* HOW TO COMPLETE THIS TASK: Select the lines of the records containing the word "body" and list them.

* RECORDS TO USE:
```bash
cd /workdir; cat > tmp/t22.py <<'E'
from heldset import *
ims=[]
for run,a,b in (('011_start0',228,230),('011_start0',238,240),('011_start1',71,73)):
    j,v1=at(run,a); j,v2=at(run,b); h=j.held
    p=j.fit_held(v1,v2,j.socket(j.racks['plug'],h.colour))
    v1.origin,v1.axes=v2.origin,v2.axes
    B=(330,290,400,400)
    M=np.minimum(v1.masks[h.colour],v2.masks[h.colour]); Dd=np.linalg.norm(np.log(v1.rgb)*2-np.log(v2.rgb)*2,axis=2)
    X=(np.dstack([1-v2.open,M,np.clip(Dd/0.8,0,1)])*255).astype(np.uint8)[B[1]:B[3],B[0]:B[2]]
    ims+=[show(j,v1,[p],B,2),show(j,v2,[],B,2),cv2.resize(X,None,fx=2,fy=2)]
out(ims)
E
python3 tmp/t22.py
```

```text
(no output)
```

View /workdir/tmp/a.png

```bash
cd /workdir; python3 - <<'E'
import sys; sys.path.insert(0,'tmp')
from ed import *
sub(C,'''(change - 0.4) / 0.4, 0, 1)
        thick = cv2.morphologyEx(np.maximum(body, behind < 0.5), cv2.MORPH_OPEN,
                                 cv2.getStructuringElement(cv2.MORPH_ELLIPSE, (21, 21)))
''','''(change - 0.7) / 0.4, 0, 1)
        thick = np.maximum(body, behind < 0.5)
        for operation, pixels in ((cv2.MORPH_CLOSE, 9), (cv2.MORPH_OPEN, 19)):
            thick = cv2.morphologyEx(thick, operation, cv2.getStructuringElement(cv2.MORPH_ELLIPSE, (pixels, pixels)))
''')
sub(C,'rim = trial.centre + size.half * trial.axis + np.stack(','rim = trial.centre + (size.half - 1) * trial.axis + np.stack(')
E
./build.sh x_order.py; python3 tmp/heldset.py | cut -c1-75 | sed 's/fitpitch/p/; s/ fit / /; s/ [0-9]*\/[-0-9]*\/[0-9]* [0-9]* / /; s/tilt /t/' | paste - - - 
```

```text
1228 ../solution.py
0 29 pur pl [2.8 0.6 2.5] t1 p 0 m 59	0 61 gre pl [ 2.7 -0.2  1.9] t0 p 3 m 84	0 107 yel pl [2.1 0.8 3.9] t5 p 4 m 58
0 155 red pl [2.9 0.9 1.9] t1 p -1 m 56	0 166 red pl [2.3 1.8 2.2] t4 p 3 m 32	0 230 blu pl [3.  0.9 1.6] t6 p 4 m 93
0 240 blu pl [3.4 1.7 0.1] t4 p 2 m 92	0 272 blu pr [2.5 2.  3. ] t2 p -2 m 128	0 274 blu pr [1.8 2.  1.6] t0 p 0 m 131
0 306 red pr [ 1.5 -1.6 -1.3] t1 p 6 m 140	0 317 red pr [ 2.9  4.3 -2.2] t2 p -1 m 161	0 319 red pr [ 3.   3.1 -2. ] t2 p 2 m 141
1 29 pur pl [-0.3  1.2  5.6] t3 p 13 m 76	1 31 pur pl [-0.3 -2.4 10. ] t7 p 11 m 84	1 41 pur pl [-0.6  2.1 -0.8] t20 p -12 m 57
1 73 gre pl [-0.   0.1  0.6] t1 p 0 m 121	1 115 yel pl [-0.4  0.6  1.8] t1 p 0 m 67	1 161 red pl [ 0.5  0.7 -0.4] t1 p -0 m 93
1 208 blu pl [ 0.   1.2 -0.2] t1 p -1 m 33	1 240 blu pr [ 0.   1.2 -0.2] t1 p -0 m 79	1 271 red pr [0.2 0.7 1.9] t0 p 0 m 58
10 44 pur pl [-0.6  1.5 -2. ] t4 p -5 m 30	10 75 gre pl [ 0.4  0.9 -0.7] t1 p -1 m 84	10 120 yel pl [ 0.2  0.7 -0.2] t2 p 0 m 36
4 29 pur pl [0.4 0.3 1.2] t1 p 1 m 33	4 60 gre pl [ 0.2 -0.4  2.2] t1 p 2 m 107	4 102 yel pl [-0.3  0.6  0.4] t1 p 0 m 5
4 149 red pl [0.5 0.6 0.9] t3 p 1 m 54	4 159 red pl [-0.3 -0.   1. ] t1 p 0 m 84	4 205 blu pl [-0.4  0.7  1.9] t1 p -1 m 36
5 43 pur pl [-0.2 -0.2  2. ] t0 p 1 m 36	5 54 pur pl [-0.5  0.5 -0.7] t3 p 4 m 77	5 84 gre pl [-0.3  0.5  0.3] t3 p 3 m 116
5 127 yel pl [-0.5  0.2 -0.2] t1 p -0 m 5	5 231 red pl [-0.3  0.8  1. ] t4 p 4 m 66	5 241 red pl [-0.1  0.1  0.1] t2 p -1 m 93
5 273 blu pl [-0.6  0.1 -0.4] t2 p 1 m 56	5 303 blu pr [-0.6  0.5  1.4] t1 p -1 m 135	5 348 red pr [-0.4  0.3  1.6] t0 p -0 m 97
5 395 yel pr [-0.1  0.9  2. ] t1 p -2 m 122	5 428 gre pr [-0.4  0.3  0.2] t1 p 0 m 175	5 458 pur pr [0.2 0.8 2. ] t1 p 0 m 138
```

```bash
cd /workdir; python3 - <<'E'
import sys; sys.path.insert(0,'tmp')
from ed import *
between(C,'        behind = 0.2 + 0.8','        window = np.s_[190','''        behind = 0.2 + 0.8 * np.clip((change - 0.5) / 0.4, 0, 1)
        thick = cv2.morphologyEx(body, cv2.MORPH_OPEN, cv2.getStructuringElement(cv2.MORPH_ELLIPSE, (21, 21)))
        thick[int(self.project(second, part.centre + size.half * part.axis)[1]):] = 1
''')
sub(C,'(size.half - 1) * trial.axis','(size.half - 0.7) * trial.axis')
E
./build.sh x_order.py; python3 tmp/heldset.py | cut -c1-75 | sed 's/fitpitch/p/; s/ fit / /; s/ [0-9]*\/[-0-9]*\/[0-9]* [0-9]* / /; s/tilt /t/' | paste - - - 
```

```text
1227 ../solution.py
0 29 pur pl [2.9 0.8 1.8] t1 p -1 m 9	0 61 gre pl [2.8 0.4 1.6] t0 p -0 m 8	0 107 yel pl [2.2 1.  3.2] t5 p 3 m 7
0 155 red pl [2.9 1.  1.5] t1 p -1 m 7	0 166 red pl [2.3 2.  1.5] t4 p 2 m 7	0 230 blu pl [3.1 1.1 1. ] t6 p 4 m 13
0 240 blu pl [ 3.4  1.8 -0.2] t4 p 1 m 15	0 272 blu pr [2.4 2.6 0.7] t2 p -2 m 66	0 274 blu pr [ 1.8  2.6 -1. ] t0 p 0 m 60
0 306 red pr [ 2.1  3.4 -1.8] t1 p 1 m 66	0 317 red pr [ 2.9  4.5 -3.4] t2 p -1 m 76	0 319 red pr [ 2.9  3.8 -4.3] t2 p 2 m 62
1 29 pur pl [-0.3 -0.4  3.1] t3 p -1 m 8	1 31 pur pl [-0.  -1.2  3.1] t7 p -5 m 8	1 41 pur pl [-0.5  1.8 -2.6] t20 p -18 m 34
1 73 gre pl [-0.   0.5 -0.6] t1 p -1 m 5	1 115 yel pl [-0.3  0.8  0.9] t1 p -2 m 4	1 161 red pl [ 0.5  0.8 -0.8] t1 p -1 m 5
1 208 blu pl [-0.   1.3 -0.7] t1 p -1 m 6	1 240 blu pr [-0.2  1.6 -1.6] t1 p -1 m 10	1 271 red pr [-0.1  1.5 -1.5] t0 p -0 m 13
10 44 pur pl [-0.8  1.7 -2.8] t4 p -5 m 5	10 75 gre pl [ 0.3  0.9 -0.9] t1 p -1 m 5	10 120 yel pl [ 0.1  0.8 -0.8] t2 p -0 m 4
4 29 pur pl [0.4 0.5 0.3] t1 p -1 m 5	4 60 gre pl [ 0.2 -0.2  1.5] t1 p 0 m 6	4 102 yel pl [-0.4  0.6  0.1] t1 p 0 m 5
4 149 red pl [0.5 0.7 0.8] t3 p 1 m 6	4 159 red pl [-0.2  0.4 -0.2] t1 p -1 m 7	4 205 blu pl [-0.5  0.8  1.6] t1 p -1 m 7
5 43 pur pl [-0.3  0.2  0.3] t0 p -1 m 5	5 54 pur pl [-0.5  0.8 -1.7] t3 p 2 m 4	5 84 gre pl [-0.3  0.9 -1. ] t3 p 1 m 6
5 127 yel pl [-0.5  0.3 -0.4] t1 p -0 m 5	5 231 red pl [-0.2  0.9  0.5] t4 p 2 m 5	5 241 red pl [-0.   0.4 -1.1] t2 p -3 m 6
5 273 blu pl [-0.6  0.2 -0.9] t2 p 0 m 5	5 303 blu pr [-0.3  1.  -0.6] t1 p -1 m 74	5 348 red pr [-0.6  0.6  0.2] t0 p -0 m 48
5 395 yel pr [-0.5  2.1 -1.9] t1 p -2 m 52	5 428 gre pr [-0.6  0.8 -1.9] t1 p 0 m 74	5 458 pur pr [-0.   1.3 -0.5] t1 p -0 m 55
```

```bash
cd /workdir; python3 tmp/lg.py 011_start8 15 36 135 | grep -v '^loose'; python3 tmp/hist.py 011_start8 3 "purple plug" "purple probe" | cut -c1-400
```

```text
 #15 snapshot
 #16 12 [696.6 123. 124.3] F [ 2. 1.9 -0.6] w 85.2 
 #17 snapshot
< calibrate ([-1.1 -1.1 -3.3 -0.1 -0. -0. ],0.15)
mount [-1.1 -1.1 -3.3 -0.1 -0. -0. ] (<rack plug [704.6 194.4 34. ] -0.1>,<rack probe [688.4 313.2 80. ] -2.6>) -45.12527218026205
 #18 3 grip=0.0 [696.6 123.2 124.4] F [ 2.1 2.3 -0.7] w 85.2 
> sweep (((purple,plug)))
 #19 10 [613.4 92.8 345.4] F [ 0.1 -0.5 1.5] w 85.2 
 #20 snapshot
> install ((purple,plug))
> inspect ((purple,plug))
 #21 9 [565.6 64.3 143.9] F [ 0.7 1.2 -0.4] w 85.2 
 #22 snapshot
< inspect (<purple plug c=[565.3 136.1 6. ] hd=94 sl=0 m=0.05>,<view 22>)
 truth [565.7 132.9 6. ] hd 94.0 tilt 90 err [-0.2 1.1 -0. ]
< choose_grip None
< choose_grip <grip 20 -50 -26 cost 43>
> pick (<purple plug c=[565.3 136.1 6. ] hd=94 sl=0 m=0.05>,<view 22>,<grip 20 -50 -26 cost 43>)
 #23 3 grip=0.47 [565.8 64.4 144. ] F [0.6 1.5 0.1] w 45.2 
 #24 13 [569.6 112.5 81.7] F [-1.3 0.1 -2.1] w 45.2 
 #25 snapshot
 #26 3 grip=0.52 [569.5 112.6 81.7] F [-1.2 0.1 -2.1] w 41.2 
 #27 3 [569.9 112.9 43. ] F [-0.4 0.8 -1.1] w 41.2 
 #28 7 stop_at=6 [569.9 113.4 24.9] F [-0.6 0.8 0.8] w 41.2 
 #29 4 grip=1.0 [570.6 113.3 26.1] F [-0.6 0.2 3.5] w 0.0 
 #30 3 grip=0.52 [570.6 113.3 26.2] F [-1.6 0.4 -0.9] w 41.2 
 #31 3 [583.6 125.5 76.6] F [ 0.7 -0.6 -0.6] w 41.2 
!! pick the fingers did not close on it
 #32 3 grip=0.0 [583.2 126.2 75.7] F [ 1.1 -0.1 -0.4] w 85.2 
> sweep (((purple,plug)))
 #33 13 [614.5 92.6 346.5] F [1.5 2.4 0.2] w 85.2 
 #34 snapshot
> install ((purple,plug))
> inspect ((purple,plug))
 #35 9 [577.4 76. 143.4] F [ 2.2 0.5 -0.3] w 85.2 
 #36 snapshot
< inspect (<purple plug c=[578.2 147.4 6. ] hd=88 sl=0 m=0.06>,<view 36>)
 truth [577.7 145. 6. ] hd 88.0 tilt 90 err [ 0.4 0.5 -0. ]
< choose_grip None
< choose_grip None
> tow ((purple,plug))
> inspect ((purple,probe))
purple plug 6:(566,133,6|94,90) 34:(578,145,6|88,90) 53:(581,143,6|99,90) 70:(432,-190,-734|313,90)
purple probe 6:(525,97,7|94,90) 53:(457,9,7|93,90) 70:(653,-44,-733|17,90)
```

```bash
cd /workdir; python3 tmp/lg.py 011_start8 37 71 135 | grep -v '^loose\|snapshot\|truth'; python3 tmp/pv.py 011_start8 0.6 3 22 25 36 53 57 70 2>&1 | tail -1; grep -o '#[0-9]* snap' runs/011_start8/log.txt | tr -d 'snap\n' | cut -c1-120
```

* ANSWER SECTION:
        thick = cv2.morphologyEx(np.maximum(body, behind < 0.5), cv2.MORPH_OPEN,
        thick = np.maximum(body, behind < 0.5)
        thick = cv2.morphologyEx(body, cv2.MORPH_OPEN, cv2.getStructuringElement(cv2.MORPH_ELLIPSE, (21, 21)))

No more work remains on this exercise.